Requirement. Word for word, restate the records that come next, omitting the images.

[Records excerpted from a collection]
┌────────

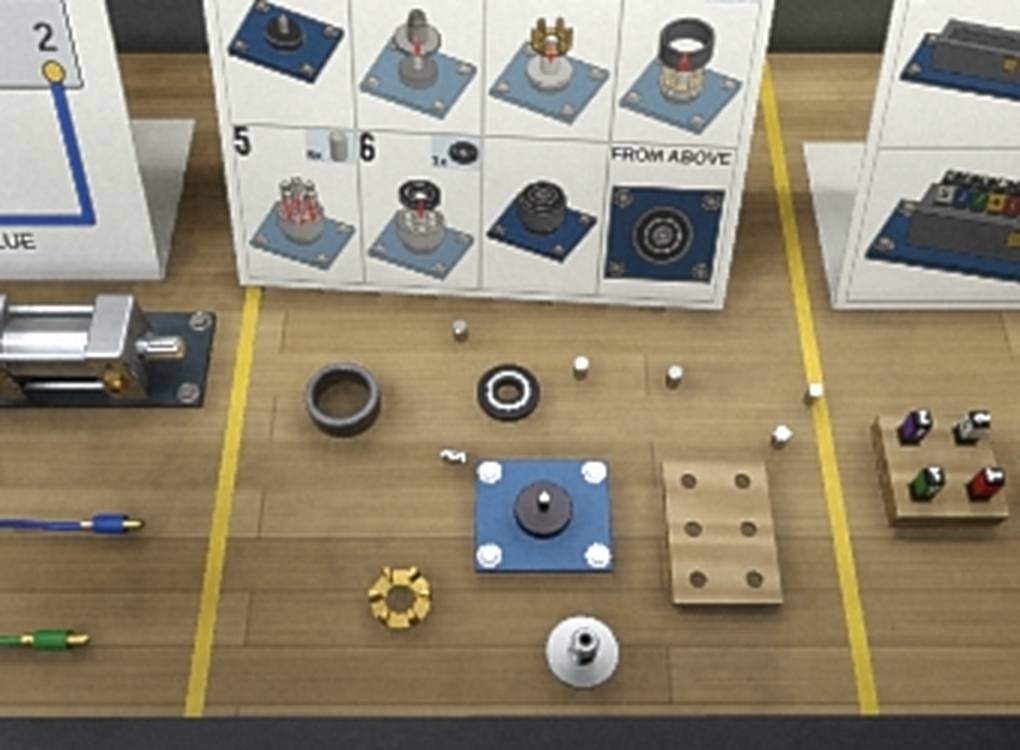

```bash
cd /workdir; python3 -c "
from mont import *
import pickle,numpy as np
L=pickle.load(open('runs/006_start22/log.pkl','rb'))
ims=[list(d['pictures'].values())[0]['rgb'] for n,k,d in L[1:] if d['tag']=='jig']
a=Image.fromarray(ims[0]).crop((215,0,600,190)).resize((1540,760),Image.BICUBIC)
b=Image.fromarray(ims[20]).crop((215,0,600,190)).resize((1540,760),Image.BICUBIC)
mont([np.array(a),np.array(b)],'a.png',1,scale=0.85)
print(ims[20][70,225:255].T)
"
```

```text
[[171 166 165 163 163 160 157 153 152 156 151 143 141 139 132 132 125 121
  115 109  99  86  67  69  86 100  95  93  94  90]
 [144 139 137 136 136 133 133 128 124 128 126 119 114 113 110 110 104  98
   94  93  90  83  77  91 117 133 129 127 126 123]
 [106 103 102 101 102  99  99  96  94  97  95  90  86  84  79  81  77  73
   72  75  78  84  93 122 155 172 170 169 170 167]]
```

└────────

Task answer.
```bash
cd /workdir; python3 -c "
from mont import *
import pickle,numpy as np
L=pickle.load(open('runs/006_start22/log.pkl','rb'))
ims=[list(d['pictures'].values())[0]['rgb'] for n,k,d in L[1:] if d['tag']=='jig']
a=Image.fromarray(ims[0]).crop((215,0,600,190)).resize((1540,760),Image.BICUBIC)
b=Image.fromarray(ims[20]).crop((215,0,600,190)).resize((1540,760),Image.BICUBIC)
mont([np.array(a),np.array(b)],'a.png',1,scale=0.85)
print(ims[20][70,225:255].T)
"
```

```text
[[171 166 165 163 163 160 157 153 152 156 151 143 141 139 132 132 125 121
  115 109  99  86  67  69  86 100  95  93  94  90]
 [144 139 137 136 136 133 133 128 124 128 126 119 114 113 110 110 104  98
   94  93  90  83  77  91 117 133 129 127 126 123]
 [106 103 102 101 102  99  99  96  94  97  95  90  86  84  79  81  77  73
   72  75  78  84  93 122 155 172 170 169 170 167]]
```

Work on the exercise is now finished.